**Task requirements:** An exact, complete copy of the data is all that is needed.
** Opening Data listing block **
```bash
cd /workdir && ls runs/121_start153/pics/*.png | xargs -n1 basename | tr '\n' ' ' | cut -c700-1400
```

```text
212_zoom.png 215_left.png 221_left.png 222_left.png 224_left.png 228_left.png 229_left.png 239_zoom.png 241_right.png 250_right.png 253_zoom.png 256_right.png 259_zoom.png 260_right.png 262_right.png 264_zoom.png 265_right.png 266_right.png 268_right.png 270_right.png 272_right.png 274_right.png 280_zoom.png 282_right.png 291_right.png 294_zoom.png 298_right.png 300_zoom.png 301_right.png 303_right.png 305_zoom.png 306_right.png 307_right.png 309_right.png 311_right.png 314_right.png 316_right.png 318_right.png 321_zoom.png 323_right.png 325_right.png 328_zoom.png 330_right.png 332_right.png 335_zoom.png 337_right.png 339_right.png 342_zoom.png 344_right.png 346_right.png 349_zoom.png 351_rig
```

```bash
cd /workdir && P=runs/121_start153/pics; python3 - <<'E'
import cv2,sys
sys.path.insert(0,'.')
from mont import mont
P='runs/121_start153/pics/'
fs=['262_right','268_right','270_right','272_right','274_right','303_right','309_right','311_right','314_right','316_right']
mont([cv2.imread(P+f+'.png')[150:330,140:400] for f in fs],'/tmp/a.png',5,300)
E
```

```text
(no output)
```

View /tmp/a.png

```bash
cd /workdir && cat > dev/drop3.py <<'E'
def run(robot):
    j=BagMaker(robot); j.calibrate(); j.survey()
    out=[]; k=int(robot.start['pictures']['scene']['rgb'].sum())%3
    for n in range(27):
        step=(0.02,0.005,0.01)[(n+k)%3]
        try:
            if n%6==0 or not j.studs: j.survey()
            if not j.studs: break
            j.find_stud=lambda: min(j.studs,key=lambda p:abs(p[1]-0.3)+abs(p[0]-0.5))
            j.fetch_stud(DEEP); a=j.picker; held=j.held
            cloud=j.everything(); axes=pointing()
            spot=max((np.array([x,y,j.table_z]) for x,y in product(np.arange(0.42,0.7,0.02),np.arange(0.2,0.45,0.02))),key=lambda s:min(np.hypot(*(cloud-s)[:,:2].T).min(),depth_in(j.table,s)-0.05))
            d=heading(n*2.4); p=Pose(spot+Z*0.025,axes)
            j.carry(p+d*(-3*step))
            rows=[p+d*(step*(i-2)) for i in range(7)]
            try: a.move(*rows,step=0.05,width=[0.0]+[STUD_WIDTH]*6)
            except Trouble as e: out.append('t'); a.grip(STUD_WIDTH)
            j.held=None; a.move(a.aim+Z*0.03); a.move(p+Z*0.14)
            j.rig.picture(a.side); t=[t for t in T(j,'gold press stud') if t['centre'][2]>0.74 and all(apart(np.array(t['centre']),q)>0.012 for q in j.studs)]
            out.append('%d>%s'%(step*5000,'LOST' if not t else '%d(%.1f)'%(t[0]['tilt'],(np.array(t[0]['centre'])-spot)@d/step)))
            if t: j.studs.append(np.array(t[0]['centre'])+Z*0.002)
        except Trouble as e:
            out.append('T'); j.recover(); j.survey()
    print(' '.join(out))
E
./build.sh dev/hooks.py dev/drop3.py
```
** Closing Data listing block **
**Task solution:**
```bash
cd /workdir && ls runs/121_start153/pics/*.png | xargs -n1 basename | tr '\n' ' ' | cut -c700-1400
```

```text
212_zoom.png 215_left.png 221_left.png 222_left.png 224_left.png 228_left.png 229_left.png 239_zoom.png 241_right.png 250_right.png 253_zoom.png 256_right.png 259_zoom.png 260_right.png 262_right.png 264_zoom.png 265_right.png 266_right.png 268_right.png 270_right.png 272_right.png 274_right.png 280_zoom.png 282_right.png 291_right.png 294_zoom.png 298_right.png 300_zoom.png 301_right.png 303_right.png 305_zoom.png 306_right.png 307_right.png 309_right.png 311_right.png 314_right.png 316_right.png 318_right.png 321_zoom.png 323_right.png 325_right.png 328_zoom.png 330_right.png 332_right.png 335_zoom.png 337_right.png 339_right.png 342_zoom.png 344_right.png 346_right.png 349_zoom.png 351_rig
```

```bash
cd /workdir && P=runs/121_start153/pics; python3 - <<'E'
import cv2,sys
sys.path.insert(0,'.')
from mont import mont
P='runs/121_start153/pics/'
fs=['262_right','268_right','270_right','272_right','274_right','303_right','309_right','311_right','314_right','316_right']
mont([cv2.imread(P+f+'.png')[150:330,140:400] for f in fs],'/tmp/a.png',5,300)
E
```

```text
(no output)
```

View /tmp/a.png

```bash
cd /workdir && cat > dev/drop3.py <<'E'
def run(robot):
    j=BagMaker(robot); j.calibrate(); j.survey()
    out=[]; k=int(robot.start['pictures']['scene']['rgb'].sum())%3
    for n in range(27):
        step=(0.02,0.005,0.01)[(n+k)%3]
        try:
            if n%6==0 or not j.studs: j.survey()
            if not j.studs: break
            j.find_stud=lambda: min(j.studs,key=lambda p:abs(p[1]-0.3)+abs(p[0]-0.5))
            j.fetch_stud(DEEP); a=j.picker; held=j.held
            cloud=j.everything(); axes=pointing()
            spot=max((np.array([x,y,j.table_z]) for x,y in product(np.arange(0.42,0.7,0.02),np.arange(0.2,0.45,0.02))),key=lambda s:min(np.hypot(*(cloud-s)[:,:2].T).min(),depth_in(j.table,s)-0.05))
            d=heading(n*2.4); p=Pose(spot+Z*0.025,axes)
            j.carry(p+d*(-3*step))
            rows=[p+d*(step*(i-2)) for i in range(7)]
            try: a.move(*rows,step=0.05,width=[0.0]+[STUD_WIDTH]*6)
            except Trouble as e: out.append('t'); a.grip(STUD_WIDTH)
            j.held=None; a.move(a.aim+Z*0.03); a.move(p+Z*0.14)
            j.rig.picture(a.side); t=[t for t in T(j,'gold press stud') if t['centre'][2]>0.74 and all(apart(np.array(t['centre']),q)>0.012 for q in j.studs)]
            out.append('%d>%s'%(step*5000,'LOST' if not t else '%d(%.1f)'%(t[0]['tilt'],(np.array(t[0]['centre'])-spot)@d/step)))
            if t: j.studs.append(np.array(t[0]['centre'])+Z*0.002)
        except Trouble as e:
            out.append('T'); j.recover(); j.survey()
    print(' '.join(out))
E
./build.sh dev/hooks.py dev/drop3.py
```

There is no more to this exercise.